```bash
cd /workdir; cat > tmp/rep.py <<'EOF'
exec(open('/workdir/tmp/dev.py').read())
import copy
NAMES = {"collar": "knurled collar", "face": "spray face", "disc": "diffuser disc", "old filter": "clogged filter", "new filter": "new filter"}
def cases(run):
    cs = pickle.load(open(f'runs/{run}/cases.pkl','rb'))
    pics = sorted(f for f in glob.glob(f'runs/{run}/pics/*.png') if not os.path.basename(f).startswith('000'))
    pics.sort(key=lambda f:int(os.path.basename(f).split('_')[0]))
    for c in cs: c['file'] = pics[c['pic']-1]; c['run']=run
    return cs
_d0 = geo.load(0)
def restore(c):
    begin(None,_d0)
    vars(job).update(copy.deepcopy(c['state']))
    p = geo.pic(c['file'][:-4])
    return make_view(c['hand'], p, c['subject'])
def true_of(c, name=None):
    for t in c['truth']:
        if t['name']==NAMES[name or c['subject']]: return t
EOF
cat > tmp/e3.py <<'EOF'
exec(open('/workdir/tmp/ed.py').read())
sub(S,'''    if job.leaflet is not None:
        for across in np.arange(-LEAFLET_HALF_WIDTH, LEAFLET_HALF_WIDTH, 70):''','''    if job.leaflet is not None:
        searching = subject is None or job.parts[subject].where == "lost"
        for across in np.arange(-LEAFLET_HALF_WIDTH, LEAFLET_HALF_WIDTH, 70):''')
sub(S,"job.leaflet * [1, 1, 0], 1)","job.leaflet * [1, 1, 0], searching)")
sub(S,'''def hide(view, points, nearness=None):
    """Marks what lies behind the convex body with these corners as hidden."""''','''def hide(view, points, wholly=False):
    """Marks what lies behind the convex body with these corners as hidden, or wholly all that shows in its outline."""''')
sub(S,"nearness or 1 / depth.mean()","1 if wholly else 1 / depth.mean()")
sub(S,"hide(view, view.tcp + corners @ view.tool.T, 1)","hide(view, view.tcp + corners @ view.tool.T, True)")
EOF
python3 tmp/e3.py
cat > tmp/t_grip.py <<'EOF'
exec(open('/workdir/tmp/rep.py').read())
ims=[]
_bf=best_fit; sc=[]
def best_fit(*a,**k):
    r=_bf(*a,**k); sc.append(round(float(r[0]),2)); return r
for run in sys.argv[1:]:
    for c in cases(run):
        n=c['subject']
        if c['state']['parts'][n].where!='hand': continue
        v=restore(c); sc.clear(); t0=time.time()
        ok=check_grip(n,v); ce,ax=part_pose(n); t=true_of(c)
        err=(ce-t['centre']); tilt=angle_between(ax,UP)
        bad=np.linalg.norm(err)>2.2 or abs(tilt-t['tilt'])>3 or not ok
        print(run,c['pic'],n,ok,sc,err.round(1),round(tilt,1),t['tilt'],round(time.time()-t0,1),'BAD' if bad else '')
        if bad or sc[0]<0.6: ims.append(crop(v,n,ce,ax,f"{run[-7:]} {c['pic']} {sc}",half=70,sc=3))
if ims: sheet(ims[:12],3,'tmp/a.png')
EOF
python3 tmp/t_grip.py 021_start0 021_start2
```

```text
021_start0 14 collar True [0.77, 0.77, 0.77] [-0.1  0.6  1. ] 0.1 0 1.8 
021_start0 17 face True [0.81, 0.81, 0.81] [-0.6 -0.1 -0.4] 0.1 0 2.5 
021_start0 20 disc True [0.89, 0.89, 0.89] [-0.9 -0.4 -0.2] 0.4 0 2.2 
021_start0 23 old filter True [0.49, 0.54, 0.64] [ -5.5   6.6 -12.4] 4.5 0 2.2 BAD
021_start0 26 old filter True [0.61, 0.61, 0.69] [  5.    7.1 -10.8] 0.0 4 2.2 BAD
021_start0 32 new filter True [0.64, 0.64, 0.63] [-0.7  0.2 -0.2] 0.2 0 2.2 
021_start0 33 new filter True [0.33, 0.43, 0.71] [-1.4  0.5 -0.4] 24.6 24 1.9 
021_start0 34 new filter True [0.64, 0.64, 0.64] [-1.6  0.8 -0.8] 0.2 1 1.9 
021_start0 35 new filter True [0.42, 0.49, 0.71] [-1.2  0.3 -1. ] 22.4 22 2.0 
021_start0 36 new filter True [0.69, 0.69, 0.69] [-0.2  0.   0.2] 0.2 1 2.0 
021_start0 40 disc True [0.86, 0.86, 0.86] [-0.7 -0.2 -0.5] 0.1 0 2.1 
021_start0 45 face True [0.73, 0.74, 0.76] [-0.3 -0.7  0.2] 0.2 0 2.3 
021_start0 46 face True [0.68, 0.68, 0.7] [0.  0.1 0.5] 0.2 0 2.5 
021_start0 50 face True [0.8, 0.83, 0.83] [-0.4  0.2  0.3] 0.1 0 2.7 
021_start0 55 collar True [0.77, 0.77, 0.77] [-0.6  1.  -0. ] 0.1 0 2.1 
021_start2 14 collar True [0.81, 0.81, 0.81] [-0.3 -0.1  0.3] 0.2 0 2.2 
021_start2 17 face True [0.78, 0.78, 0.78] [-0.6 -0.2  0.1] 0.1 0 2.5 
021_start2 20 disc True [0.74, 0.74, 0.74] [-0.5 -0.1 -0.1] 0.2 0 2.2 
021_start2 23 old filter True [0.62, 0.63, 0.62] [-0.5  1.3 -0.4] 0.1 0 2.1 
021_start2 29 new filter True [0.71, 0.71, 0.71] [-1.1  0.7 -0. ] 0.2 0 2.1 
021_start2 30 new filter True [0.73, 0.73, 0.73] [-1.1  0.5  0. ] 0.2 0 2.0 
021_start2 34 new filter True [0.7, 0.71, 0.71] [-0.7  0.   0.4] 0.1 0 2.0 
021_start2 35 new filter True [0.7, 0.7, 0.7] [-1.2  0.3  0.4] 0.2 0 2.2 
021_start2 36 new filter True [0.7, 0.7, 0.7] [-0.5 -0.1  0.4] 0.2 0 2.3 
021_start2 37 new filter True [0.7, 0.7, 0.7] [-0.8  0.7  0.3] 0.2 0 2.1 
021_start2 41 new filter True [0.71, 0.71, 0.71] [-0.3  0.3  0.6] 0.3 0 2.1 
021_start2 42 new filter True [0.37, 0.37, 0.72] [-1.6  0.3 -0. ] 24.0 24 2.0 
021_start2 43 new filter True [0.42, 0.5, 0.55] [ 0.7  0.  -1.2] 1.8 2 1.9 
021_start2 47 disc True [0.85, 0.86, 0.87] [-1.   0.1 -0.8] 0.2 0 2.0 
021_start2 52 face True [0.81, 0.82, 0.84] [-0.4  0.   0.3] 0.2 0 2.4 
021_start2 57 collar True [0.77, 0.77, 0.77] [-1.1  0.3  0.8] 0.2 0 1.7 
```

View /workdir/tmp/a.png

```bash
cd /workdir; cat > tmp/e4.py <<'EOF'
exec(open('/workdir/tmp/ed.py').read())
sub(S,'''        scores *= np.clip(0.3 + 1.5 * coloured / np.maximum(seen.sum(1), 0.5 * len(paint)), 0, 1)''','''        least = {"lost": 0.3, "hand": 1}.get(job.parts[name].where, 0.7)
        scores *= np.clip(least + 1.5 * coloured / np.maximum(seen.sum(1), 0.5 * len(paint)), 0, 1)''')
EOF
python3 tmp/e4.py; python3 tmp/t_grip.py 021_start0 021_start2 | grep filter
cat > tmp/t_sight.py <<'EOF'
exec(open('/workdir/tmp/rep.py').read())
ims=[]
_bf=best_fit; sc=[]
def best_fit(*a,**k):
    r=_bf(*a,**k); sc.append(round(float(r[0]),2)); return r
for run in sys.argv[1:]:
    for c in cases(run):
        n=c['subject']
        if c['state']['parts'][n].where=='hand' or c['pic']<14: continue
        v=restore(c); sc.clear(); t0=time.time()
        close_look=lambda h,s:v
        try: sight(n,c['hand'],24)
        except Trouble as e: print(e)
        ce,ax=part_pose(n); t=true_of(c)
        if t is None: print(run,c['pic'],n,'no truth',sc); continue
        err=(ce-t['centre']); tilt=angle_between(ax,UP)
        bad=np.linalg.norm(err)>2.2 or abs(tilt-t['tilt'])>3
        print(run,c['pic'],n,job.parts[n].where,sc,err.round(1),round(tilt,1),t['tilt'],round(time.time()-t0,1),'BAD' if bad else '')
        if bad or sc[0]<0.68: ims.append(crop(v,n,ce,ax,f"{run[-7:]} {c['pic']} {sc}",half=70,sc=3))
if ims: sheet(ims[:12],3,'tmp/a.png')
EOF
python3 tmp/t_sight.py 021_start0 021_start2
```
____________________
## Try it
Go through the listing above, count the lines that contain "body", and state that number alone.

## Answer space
2